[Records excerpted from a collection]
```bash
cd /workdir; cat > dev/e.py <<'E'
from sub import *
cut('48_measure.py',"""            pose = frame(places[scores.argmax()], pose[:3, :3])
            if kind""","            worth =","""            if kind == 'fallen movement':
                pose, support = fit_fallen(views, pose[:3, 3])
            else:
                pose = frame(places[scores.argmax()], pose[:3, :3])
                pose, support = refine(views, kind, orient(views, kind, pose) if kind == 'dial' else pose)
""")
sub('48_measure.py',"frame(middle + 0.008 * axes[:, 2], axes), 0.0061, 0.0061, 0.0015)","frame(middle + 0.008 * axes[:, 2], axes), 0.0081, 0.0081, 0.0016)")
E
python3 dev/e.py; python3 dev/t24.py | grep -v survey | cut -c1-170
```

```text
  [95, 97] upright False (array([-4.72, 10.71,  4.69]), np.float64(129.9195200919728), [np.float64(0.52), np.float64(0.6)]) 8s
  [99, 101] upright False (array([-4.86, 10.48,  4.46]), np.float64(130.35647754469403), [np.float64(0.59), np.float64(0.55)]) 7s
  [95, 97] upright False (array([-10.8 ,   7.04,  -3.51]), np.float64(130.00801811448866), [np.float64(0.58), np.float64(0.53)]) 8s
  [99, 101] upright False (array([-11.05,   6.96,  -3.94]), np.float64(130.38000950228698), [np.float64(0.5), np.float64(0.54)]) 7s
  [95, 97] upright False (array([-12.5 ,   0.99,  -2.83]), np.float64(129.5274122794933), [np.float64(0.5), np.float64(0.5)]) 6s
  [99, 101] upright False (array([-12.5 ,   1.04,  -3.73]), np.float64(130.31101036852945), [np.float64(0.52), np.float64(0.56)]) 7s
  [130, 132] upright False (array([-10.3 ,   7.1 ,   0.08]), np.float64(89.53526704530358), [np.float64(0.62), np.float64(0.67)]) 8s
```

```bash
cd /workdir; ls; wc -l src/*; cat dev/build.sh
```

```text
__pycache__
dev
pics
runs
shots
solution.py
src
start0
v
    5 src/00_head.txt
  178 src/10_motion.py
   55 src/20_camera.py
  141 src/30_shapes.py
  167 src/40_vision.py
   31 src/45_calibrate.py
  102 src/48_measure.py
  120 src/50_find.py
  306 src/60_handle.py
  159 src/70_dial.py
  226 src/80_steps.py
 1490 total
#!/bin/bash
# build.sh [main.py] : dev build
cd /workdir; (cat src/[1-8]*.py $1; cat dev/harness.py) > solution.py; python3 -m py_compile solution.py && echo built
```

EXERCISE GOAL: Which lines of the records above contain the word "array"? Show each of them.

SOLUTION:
  [95, 97] upright False (array([-4.72, 10.71,  4.69]), np.float64(129.9195200919728), [np.float64(0.52), np.float64(0.6)]) 8s
  [99, 101] upright False (array([-4.86, 10.48,  4.46]), np.float64(130.35647754469403), [np.float64(0.59), np.float64(0.55)]) 7s
  [95, 97] upright False (array([-10.8 ,   7.04,  -3.51]), np.float64(130.00801811448866), [np.float64(0.58), np.float64(0.53)]) 8s
  [99, 101] upright False (array([-11.05,   6.96,  -3.94]), np.float64(130.38000950228698), [np.float64(0.5), np.float64(0.54)]) 7s
  [95, 97] upright False (array([-12.5 ,   0.99,  -2.83]), np.float64(129.5274122794933), [np.float64(0.5), np.float64(0.5)]) 6s
  [99, 101] upright False (array([-12.5 ,   1.04,  -3.73]), np.float64(130.31101036852945), [np.float64(0.52), np.float64(0.56)]) 7s
  [130, 132] upright False (array([-10.3 ,   7.1 ,   0.08]), np.float64(89.53526704530358), [np.float64(0.62), np.float64(0.67)]) 8s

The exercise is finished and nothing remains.